So you think “Dynasty” is a dream world? We think not. In fact, the real lives of its stars often out-glitter the lives they lead on screen. Fictional Amanda Carrington, for example, can’t hold a candle to fair Catherine Oxenberg, who plays the role. This week we traced Oxenberg to England, where Listen saw her dallying at the derby (pronounced darby over there) with Sir Gordon White, an old family friend. And what a family. As you may know, Oxenberg is the daughter of Princess Elizabeth of Yugoslavia and is somehow related to Queen Elizabeth II. So there she was on Derby Day, seated in the royal box with Sir Gordon, the Queen of England, the Queen Mother and Princess Anne. And what did she wear? A fetching red-and-white mid-calf sailor dress and sailor hat. To cap off the day, a nautically named horse (Slip Anchor) won the race. And Sir Gordon presented the trophy to the winning jockey, America’s Steve Cauthen. More from Britain next week, when Listen goes to Ascot, where absolutely everyone who’s anyone wears huge, outrageous hats.

A hospital gown, maybe?: While introducing the new Dynasty by Dobbs hat collection at the Men’s Fashion Assn. press preview in Rye, N.Y., last week, “Dynasty’s” costume designer, Nolan Miller, told a story that we couldn’t keep under our hat. Miller says Joan Collins called him from Paris recently to find out if she’d get to wear an evening gown in “Dynasty’s” first episode next season. “I said: ‘Joan, according to the script you’re almost dead and in the hospital. I really doubt it.’ ”
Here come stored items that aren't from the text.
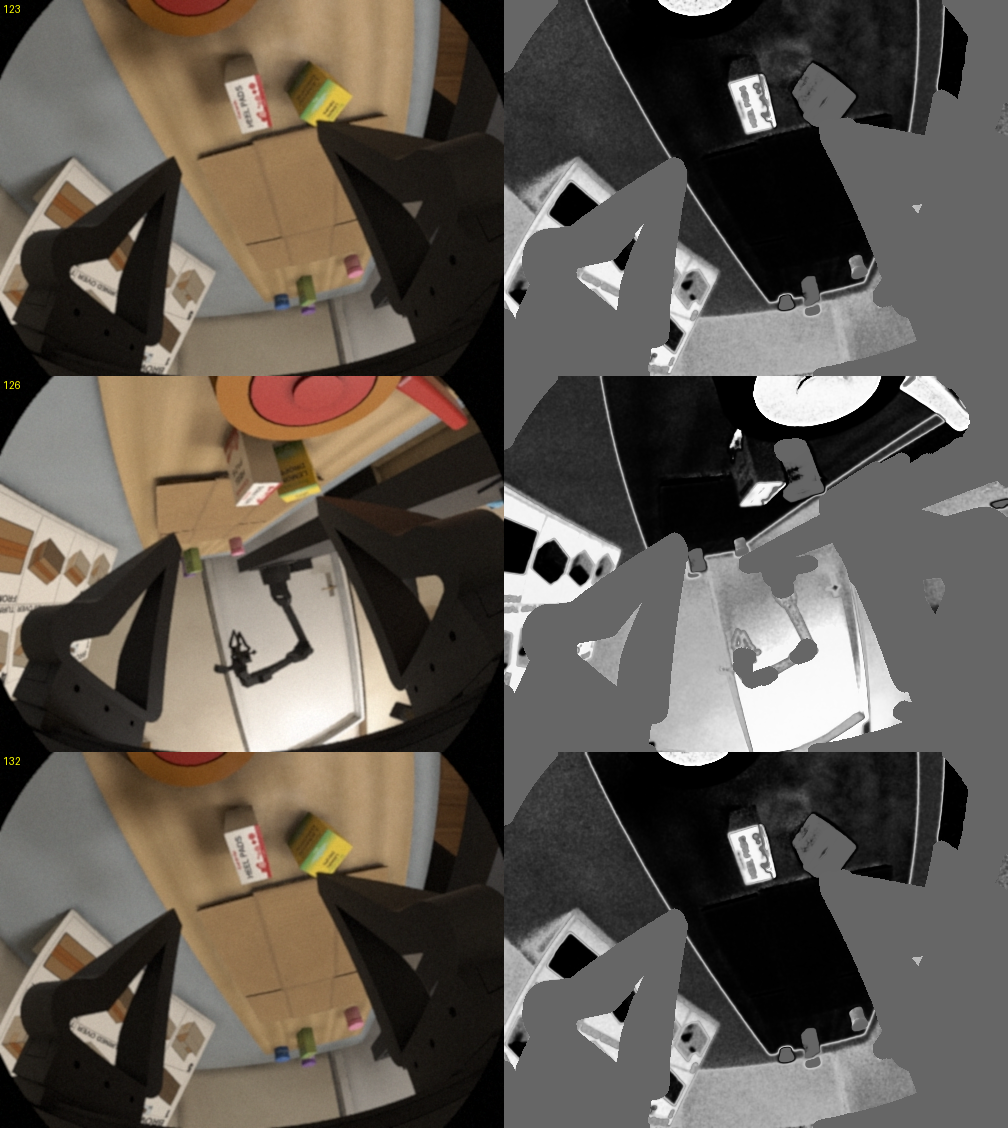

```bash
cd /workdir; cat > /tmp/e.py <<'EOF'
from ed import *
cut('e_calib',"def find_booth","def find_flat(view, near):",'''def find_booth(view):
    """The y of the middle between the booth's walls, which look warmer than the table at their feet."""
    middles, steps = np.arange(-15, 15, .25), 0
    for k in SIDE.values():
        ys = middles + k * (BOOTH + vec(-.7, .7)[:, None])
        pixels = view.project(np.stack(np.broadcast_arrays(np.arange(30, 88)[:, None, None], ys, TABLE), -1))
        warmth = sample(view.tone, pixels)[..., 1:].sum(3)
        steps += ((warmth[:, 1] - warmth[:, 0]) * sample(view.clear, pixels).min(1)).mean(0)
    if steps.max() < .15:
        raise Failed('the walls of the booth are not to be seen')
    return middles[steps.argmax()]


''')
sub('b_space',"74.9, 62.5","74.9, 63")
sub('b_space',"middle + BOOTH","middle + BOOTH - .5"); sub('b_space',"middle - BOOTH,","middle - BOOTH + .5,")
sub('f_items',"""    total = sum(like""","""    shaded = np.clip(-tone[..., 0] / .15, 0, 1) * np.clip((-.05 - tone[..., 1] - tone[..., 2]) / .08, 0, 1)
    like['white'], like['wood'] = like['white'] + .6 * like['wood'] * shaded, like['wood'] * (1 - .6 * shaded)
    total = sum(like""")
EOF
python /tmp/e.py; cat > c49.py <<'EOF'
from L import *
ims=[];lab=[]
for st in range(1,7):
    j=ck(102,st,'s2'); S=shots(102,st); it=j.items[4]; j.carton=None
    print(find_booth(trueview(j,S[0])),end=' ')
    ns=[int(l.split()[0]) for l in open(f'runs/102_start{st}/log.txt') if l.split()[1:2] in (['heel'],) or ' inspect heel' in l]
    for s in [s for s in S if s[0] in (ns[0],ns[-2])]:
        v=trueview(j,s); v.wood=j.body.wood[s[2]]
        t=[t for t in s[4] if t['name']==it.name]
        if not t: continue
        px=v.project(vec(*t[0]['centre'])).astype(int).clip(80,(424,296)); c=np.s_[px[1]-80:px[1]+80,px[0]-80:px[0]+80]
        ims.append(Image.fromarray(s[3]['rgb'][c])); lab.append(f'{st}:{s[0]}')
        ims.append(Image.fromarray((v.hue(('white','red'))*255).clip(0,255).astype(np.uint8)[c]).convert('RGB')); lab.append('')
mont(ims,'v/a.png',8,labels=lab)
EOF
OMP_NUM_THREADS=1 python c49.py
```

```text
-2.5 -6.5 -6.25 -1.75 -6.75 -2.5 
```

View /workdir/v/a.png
Art historian Rosamund Bernier, who lectures at New York’s Metropolitan Museum of Art, also told some good stories at the MFA press preview. But Bernier’s bon mots were about gems, not gowns. Her lecture on “Art and the Jewel,” sponsored by the Diamond Information Center, included tidbits such as the fact that Louis XIV wore jewels on the battlefield and that Catherine the Great’s coronation crown featured 5,000 diamonds. Asked which bauble she’d like to possess, Bernier picked Empress Eugenie of France’s diamond brooch, “which has several of the crown jewels incorporated in it. That would be sort of nice to have.”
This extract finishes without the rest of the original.